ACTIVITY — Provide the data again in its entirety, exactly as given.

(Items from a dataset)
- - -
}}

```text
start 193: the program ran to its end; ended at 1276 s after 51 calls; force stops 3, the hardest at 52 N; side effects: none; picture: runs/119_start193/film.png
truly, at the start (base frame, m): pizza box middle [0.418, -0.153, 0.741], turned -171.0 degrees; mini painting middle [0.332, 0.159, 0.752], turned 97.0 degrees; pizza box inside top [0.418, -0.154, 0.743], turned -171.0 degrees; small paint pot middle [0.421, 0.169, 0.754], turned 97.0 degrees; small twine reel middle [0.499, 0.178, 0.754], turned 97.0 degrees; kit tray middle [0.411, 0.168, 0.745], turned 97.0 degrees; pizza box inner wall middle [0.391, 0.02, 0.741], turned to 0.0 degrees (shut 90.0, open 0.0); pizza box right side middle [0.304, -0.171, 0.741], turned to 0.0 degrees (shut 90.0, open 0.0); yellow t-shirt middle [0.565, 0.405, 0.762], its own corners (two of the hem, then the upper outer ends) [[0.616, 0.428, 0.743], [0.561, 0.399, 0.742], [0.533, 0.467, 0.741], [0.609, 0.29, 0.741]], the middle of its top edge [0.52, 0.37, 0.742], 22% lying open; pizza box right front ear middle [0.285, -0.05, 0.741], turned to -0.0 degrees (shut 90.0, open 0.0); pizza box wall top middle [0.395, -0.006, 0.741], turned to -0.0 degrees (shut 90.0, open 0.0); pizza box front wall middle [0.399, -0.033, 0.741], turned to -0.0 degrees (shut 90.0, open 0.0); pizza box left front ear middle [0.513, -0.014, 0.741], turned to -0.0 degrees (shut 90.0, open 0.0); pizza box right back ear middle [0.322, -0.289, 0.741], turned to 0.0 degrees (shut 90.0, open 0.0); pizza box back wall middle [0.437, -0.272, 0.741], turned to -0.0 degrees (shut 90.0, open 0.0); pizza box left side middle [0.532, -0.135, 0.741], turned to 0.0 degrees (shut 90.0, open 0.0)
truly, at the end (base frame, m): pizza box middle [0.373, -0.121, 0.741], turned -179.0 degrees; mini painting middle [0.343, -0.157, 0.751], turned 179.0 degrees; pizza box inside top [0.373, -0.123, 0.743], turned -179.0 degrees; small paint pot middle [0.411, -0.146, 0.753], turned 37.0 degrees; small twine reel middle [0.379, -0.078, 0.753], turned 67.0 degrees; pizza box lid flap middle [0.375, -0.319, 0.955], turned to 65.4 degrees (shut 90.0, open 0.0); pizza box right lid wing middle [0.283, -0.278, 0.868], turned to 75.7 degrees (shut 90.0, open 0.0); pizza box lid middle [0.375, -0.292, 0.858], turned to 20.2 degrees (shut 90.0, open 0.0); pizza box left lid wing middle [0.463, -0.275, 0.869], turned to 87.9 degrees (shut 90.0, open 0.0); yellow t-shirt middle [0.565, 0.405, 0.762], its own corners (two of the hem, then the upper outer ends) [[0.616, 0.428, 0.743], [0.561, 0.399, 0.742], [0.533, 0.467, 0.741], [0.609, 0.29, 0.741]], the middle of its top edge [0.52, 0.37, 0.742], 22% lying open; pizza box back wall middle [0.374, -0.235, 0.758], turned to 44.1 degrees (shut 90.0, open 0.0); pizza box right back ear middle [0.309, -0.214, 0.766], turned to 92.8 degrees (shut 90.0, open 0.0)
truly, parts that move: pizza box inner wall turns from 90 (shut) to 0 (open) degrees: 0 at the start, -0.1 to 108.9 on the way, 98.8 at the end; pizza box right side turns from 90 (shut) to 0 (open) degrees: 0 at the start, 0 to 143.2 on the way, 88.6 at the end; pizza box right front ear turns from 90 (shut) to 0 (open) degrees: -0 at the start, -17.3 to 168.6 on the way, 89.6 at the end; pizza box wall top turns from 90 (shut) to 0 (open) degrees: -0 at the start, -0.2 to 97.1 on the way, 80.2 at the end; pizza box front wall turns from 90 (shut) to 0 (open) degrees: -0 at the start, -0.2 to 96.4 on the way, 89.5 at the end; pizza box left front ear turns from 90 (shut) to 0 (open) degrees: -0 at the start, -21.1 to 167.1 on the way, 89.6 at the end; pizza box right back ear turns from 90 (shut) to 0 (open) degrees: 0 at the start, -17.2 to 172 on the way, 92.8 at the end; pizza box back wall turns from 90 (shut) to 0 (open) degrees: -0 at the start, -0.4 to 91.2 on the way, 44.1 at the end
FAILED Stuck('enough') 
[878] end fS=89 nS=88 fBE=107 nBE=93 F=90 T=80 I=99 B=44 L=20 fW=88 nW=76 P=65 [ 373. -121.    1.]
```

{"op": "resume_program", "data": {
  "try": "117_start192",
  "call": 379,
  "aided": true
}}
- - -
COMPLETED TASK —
}}

```text
start 193: the program ran to its end; ended at 1276 s after 51 calls; force stops 3, the hardest at 52 N; side effects: none; picture: runs/119_start193/film.png
truly, at the start (base frame, m): pizza box middle [0.418, -0.153, 0.741], turned -171.0 degrees; mini painting middle [0.332, 0.159, 0.752], turned 97.0 degrees; pizza box inside top [0.418, -0.154, 0.743], turned -171.0 degrees; small paint pot middle [0.421, 0.169, 0.754], turned 97.0 degrees; small twine reel middle [0.499, 0.178, 0.754], turned 97.0 degrees; kit tray middle [0.411, 0.168, 0.745], turned 97.0 degrees; pizza box inner wall middle [0.391, 0.02, 0.741], turned to 0.0 degrees (shut 90.0, open 0.0); pizza box right side middle [0.304, -0.171, 0.741], turned to 0.0 degrees (shut 90.0, open 0.0); yellow t-shirt middle [0.565, 0.405, 0.762], its own corners (two of the hem, then the upper outer ends) [[0.616, 0.428, 0.743], [0.561, 0.399, 0.742], [0.533, 0.467, 0.741], [0.609, 0.29, 0.741]], the middle of its top edge [0.52, 0.37, 0.742], 22% lying open; pizza box right front ear middle [0.285, -0.05, 0.741], turned to -0.0 degrees (shut 90.0, open 0.0); pizza box wall top middle [0.395, -0.006, 0.741], turned to -0.0 degrees (shut 90.0, open 0.0); pizza box front wall middle [0.399, -0.033, 0.741], turned to -0.0 degrees (shut 90.0, open 0.0); pizza box left front ear middle [0.513, -0.014, 0.741], turned to -0.0 degrees (shut 90.0, open 0.0); pizza box right back ear middle [0.322, -0.289, 0.741], turned to 0.0 degrees (shut 90.0, open 0.0); pizza box back wall middle [0.437, -0.272, 0.741], turned to -0.0 degrees (shut 90.0, open 0.0); pizza box left side middle [0.532, -0.135, 0.741], turned to 0.0 degrees (shut 90.0, open 0.0)
truly, at the end (base frame, m): pizza box middle [0.373, -0.121, 0.741], turned -179.0 degrees; mini painting middle [0.343, -0.157, 0.751], turned 179.0 degrees; pizza box inside top [0.373, -0.123, 0.743], turned -179.0 degrees; small paint pot middle [0.411, -0.146, 0.753], turned 37.0 degrees; small twine reel middle [0.379, -0.078, 0.753], turned 67.0 degrees; pizza box lid flap middle [0.375, -0.319, 0.955], turned to 65.4 degrees (shut 90.0, open 0.0); pizza box right lid wing middle [0.283, -0.278, 0.868], turned to 75.7 degrees (shut 90.0, open 0.0); pizza box lid middle [0.375, -0.292, 0.858], turned to 20.2 degrees (shut 90.0, open 0.0); pizza box left lid wing middle [0.463, -0.275, 0.869], turned to 87.9 degrees (shut 90.0, open 0.0); yellow t-shirt middle [0.565, 0.405, 0.762], its own corners (two of the hem, then the upper outer ends) [[0.616, 0.428, 0.743], [0.561, 0.399, 0.742], [0.533, 0.467, 0.741], [0.609, 0.29, 0.741]], the middle of its top edge [0.52, 0.37, 0.742], 22% lying open; pizza box back wall middle [0.374, -0.235, 0.758], turned to 44.1 degrees (shut 90.0, open 0.0); pizza box right back ear middle [0.309, -0.214, 0.766], turned to 92.8 degrees (shut 90.0, open 0.0)
truly, parts that move: pizza box inner wall turns from 90 (shut) to 0 (open) degrees: 0 at the start, -0.1 to 108.9 on the way, 98.8 at the end; pizza box right side turns from 90 (shut) to 0 (open) degrees: 0 at the start, 0 to 143.2 on the way, 88.6 at the end; pizza box right front ear turns from 90 (shut) to 0 (open) degrees: -0 at the start, -17.3 to 168.6 on the way, 89.6 at the end; pizza box wall top turns from 90 (shut) to 0 (open) degrees: -0 at the start, -0.2 to 97.1 on the way, 80.2 at the end; pizza box front wall turns from 90 (shut) to 0 (open) degrees: -0 at the start, -0.2 to 96.4 on the way, 89.5 at the end; pizza box left front ear turns from 90 (shut) to 0 (open) degrees: -0 at the start, -21.1 to 167.1 on the way, 89.6 at the end; pizza box right back ear turns from 90 (shut) to 0 (open) degrees: 0 at the start, -17.2 to 172 on the way, 92.8 at the end; pizza box back wall turns from 90 (shut) to 0 (open) degrees: -0 at the start, -0.4 to 91.2 on the way, 44.1 at the end
FAILED Stuck('enough') 
[878] end fS=89 nS=88 fBE=107 nBE=93 F=90 T=80 I=99 B=44 L=20 fW=88 nW=76 P=65 [ 373. -121.    1.]
```

{"op": "resume_program", "data": {
  "try": "117_start192",
  "call": 379,
  "aided": true
}}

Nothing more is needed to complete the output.